The original vision of an entrepreneurial, capitalist republic has devolved now to a social democratic nightmare where government programs actually suffocate initiative and enterprise. Literal, and figurative, industry is now vilified from the Oval Office. At the local level, especially in urban areas, social democrats thrive in dysfunctional, one-party towns. These urban blights cannot afford incompetence, even; it must be subsidized.
Fifty percent of the population pays no income taxes, but they do have the vote. This constituency has no skin in the game except, maybe, to collect a government check.

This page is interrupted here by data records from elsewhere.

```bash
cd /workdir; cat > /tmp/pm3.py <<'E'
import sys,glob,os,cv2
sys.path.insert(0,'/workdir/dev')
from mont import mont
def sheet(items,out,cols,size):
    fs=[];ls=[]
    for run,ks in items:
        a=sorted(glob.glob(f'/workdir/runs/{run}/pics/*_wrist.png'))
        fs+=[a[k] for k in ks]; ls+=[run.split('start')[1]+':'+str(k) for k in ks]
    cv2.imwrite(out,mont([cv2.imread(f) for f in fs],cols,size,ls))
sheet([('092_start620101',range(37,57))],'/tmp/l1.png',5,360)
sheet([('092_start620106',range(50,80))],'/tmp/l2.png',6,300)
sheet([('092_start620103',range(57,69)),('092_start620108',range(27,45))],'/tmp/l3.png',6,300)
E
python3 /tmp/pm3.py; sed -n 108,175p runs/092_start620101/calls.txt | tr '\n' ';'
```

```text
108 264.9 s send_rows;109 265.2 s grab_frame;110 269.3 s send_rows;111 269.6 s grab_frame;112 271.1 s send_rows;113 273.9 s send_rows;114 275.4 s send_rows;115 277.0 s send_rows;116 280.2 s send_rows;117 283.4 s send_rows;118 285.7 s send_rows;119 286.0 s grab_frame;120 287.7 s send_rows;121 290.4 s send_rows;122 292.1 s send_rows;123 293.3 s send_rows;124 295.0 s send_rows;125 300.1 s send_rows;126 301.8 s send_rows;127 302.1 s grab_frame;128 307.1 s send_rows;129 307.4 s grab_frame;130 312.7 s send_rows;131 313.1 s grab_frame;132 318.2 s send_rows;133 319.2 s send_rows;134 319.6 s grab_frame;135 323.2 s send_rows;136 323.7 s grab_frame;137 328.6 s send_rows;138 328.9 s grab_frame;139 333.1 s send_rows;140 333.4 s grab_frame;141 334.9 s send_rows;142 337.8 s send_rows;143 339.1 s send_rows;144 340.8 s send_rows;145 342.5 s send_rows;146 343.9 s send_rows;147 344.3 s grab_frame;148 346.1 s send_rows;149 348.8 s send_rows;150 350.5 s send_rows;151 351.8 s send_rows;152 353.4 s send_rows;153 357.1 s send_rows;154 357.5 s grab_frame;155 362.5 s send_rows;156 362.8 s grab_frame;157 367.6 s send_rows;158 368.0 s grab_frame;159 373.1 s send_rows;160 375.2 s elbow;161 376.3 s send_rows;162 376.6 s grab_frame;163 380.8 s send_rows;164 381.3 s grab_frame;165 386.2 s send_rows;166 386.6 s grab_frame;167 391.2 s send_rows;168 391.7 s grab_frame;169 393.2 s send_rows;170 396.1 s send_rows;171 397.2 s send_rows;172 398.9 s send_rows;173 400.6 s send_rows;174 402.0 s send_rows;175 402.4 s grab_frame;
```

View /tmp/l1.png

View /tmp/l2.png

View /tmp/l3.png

There's no incentive for fiscal prudence when deadbeats can be bought with other people's money.
Today we have an oligarchy comprised of the political elite, the left wing media, the wealthy in the entertainment industry and the corporate internationalist like George Soros and Jeffrey Immelt. These are the people, like the pigs in Animal Farm have learned to walk on two legs and believe that all pigs are equal, but some pigs are more equal.
The American crisis was not created by reformers or conservatives. It was created by a bovine electorate and a porcine federal government — a horrible model that actually cultivates social pathologies for political purposes. More than four out of ten dollars spent by Washington must be borrowed to finance what now amounts to an American "Animal Farm." Indeed, George! The pigs have taken over again. Napoleon and Squealer are back!